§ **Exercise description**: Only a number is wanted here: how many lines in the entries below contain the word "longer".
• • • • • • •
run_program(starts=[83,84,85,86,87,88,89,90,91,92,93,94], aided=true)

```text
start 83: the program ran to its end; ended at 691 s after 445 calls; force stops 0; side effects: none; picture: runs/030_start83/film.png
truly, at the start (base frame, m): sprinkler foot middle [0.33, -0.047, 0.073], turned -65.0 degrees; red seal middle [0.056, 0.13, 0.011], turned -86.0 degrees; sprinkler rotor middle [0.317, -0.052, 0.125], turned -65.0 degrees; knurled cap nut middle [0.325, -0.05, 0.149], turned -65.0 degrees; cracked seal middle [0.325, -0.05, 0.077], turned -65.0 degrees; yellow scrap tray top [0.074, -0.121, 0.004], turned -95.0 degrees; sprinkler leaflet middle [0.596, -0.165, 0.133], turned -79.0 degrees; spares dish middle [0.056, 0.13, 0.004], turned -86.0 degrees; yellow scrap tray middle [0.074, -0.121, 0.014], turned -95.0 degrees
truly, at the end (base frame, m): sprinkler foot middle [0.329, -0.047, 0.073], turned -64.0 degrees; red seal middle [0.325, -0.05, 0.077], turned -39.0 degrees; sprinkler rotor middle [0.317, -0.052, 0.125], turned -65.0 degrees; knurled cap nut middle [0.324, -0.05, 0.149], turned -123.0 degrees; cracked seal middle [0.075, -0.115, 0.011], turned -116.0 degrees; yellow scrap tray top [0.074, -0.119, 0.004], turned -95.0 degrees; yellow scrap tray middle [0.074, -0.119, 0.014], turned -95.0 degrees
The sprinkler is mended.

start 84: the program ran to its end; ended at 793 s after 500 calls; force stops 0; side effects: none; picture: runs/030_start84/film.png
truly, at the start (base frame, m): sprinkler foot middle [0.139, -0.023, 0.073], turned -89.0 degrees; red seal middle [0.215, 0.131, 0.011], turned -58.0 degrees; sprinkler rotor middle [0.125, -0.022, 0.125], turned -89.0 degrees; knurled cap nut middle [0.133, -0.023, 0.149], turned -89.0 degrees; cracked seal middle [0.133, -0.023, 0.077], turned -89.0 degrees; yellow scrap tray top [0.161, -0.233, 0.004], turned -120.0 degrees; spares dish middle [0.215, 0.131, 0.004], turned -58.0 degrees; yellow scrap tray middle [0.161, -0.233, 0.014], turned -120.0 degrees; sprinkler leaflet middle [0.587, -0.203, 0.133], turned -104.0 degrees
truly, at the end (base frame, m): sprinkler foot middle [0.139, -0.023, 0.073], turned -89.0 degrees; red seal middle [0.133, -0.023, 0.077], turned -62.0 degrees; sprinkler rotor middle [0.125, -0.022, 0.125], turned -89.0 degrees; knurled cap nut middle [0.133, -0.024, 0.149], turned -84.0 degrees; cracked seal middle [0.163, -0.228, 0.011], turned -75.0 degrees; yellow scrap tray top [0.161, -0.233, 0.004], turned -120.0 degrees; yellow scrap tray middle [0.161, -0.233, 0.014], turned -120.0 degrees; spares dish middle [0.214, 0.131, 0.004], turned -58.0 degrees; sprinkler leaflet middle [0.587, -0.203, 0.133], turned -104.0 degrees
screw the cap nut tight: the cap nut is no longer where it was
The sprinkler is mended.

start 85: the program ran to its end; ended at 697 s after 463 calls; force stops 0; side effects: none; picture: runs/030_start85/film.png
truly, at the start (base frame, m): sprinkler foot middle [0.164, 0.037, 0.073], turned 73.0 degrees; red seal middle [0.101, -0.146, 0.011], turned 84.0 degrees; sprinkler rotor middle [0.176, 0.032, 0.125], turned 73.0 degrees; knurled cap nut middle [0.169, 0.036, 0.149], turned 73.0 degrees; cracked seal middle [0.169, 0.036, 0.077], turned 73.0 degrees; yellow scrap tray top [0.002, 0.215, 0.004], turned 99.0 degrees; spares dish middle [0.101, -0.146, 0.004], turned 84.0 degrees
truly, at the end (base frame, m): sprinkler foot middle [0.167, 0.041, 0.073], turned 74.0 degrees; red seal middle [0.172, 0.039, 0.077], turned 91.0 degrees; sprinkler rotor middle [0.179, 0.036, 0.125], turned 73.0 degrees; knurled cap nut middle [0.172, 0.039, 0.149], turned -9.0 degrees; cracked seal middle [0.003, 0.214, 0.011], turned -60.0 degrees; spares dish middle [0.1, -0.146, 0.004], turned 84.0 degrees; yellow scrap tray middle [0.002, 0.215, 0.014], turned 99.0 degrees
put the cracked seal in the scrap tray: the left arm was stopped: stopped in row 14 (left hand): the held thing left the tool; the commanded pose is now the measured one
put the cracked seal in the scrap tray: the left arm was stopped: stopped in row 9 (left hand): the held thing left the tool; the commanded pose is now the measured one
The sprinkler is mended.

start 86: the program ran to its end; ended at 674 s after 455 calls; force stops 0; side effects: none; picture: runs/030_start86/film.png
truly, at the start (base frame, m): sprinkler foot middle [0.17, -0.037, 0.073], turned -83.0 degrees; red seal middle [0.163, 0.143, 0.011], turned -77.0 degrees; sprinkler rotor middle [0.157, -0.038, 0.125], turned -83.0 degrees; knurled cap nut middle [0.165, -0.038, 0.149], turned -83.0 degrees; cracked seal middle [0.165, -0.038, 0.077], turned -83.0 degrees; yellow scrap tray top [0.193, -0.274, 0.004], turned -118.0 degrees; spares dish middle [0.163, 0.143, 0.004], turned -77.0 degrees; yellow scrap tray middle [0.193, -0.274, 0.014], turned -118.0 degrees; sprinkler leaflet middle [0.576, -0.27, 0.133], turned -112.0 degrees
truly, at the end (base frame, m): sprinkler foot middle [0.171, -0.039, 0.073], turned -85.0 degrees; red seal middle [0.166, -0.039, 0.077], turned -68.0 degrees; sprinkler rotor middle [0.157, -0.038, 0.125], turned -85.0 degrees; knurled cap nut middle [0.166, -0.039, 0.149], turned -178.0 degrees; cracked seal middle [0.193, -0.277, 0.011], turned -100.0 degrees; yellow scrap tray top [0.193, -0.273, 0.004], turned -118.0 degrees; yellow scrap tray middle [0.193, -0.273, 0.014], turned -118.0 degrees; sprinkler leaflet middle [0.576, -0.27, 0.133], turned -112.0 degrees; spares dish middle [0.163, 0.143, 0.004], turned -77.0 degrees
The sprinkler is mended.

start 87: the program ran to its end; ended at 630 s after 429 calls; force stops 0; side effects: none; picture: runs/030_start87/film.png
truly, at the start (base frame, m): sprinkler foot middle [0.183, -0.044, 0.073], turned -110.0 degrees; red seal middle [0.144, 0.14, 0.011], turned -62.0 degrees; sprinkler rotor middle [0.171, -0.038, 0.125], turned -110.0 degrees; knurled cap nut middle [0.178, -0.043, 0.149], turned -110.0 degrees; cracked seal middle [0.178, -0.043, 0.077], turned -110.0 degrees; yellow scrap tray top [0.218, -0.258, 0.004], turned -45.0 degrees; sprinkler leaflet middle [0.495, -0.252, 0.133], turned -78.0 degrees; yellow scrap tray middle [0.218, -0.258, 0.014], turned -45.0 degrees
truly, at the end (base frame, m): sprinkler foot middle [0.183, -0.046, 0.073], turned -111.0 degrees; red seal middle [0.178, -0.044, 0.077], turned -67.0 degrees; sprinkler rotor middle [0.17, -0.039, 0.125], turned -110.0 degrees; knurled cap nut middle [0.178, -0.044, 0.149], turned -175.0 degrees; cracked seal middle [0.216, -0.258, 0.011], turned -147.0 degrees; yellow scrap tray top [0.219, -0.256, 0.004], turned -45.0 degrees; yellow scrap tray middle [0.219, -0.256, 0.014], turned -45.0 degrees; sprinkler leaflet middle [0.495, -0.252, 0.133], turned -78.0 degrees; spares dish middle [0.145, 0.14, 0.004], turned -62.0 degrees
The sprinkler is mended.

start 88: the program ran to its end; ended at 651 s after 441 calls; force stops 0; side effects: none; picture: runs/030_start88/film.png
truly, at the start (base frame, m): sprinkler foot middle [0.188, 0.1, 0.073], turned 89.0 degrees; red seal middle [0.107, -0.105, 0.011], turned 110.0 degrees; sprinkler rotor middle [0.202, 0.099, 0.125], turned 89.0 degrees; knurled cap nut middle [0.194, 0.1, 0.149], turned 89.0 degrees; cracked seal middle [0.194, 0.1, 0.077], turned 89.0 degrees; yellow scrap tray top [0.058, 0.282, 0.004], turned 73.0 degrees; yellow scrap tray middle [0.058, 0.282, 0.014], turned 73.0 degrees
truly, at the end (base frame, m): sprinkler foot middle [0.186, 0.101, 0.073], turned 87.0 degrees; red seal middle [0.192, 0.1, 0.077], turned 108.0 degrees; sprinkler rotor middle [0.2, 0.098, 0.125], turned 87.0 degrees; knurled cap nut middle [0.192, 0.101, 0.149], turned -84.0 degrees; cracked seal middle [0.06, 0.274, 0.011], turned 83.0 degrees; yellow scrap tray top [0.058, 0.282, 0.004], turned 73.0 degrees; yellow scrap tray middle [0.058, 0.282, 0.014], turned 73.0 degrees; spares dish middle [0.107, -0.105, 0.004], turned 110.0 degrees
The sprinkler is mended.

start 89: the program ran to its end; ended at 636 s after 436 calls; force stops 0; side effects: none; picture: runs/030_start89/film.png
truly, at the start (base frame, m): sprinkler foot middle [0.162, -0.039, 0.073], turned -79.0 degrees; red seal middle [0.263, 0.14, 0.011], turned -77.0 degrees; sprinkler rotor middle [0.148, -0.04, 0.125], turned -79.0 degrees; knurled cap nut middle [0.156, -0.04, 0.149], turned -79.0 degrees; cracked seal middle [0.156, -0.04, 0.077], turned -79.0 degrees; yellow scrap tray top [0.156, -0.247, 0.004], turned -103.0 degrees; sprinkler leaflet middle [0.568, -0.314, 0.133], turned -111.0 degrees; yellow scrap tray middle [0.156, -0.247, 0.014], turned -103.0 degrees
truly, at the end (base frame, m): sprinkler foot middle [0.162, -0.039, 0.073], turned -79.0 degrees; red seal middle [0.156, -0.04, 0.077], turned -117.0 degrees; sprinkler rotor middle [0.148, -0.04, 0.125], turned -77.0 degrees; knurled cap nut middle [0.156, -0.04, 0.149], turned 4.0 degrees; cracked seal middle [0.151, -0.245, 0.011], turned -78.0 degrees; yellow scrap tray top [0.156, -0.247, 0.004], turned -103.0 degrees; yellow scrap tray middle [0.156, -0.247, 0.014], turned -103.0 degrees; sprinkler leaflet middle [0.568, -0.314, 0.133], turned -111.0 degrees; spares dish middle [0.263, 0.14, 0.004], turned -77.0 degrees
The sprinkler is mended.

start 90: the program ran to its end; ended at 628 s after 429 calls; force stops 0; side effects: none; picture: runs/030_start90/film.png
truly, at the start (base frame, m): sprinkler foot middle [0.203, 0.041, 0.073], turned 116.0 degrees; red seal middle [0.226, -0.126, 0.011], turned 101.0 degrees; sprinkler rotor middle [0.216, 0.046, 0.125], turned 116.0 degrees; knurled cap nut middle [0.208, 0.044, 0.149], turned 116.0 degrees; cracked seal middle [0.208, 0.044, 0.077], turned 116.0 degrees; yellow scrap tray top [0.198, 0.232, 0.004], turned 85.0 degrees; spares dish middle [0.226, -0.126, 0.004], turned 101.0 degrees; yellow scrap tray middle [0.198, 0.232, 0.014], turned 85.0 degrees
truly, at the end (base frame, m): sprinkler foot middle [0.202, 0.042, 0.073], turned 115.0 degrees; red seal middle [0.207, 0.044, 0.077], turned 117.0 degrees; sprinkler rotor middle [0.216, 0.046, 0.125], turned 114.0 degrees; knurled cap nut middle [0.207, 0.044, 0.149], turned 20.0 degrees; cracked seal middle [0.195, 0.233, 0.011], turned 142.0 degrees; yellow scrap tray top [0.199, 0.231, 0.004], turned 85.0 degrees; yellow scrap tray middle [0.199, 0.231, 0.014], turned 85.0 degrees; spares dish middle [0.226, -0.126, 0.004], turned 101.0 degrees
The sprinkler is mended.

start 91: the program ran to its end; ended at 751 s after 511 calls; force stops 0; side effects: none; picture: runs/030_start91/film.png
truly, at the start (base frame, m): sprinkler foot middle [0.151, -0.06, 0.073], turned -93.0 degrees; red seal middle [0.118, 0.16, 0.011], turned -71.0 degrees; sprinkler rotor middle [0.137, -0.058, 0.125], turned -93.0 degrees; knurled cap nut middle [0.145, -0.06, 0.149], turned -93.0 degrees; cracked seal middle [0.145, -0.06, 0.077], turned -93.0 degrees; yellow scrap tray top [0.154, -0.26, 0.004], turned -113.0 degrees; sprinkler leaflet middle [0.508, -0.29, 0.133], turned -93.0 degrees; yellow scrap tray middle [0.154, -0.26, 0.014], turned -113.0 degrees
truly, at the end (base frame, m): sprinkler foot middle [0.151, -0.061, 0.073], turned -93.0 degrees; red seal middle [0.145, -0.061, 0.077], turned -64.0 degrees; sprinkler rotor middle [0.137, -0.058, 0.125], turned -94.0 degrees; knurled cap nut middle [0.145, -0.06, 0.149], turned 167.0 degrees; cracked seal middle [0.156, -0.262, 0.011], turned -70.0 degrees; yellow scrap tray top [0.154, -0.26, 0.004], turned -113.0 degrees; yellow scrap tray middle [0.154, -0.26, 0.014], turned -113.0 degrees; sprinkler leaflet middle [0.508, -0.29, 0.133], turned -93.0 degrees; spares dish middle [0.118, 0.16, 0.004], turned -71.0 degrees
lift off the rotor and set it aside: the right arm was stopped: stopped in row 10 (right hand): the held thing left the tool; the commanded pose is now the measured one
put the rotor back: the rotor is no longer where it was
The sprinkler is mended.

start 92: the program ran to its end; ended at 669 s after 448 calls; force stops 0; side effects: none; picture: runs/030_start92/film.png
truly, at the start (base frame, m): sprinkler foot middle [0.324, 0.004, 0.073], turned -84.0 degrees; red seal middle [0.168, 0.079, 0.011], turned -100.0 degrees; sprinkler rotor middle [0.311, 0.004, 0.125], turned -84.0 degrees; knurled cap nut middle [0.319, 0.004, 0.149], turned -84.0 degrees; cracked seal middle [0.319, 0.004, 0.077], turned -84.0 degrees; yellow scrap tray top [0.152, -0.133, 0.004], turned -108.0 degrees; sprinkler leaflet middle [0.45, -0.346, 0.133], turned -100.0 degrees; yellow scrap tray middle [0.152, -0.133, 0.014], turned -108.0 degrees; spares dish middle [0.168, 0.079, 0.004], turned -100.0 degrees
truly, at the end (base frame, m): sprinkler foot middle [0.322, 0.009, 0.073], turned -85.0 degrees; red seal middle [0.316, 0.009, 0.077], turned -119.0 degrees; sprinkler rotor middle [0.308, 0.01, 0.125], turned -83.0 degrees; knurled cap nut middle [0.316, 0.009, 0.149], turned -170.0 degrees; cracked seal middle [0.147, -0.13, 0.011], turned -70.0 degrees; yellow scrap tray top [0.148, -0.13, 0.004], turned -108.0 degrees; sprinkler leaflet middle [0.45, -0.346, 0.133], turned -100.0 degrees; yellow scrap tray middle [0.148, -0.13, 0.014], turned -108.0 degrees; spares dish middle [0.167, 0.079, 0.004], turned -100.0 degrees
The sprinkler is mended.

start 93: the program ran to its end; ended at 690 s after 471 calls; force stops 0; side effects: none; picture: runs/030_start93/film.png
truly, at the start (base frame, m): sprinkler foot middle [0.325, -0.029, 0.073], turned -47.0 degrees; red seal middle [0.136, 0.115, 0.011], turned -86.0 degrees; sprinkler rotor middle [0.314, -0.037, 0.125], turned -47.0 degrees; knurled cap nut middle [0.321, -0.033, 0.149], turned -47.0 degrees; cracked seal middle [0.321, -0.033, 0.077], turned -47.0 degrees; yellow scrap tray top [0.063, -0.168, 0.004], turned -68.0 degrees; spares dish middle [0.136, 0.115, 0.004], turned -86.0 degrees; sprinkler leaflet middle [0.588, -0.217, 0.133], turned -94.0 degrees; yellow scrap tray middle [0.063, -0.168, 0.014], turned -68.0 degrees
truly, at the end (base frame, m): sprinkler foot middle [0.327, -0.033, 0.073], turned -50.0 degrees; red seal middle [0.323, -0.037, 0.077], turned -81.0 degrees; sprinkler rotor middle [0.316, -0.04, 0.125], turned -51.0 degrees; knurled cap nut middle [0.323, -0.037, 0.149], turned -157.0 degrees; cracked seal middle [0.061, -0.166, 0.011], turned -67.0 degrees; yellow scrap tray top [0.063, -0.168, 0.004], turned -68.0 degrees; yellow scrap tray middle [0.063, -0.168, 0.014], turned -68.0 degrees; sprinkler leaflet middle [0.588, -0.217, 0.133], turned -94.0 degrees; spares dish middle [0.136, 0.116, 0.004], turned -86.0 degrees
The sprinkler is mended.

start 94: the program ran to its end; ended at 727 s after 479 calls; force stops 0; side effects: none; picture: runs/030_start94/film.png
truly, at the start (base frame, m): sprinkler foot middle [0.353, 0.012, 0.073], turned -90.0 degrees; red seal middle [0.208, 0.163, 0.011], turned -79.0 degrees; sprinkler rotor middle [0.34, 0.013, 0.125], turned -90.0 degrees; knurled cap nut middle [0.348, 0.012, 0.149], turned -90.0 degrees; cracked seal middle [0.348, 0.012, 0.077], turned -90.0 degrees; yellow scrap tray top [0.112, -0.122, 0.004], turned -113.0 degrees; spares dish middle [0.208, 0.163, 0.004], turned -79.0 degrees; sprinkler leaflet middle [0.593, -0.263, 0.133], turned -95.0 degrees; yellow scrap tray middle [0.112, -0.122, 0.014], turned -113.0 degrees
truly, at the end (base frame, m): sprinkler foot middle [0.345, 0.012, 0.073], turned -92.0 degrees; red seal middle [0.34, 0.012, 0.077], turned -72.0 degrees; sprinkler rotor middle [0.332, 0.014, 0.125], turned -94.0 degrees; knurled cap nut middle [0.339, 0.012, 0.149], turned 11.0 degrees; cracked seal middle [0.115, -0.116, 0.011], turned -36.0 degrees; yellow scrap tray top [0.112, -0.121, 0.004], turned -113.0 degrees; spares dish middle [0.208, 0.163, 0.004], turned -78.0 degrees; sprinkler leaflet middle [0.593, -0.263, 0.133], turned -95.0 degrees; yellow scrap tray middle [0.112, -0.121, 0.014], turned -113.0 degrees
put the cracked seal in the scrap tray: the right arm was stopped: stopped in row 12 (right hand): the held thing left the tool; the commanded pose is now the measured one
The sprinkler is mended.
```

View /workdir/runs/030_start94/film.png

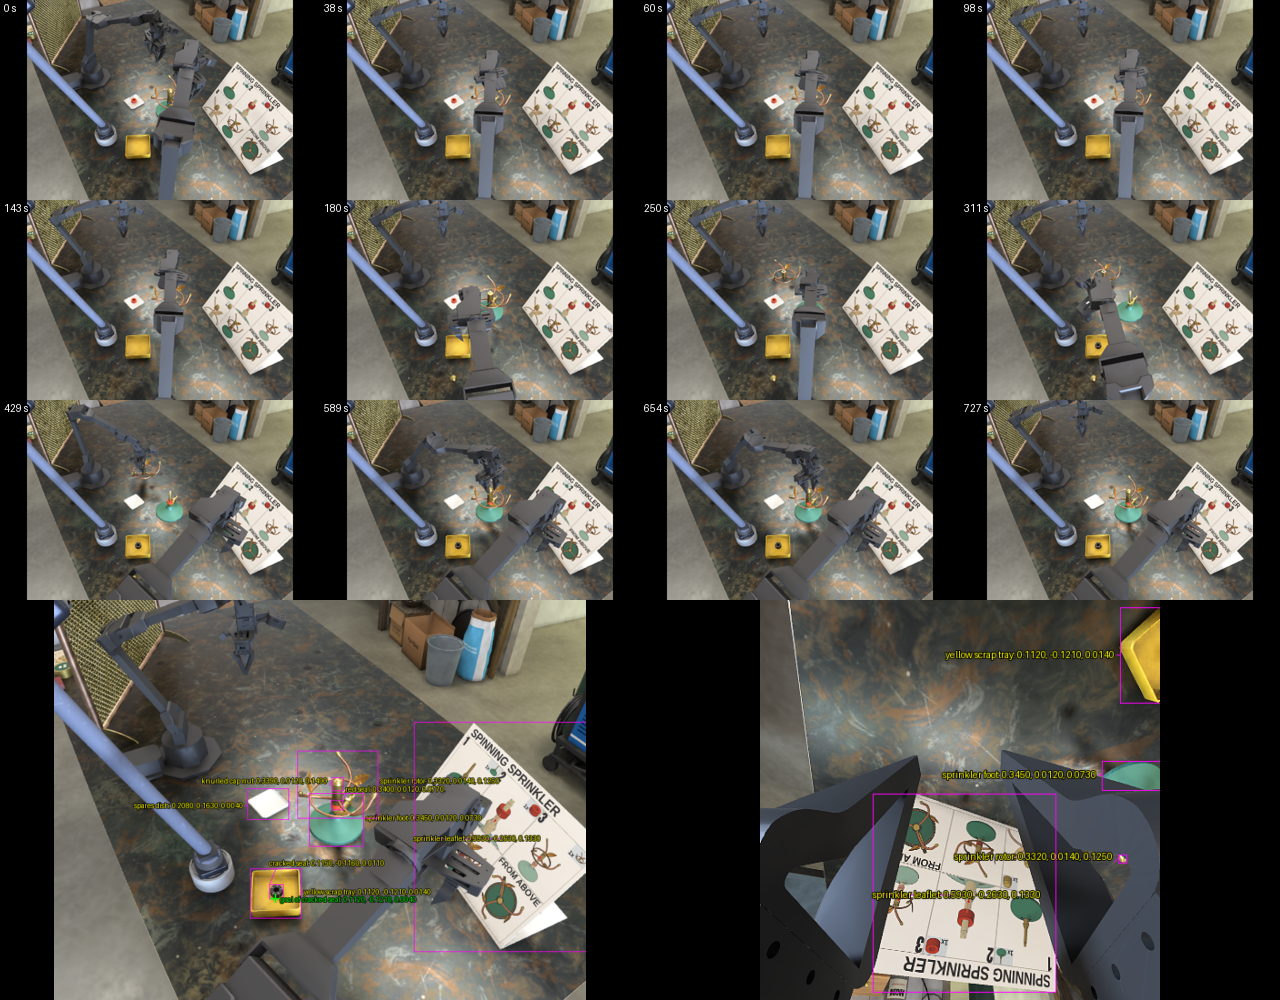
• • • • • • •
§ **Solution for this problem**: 2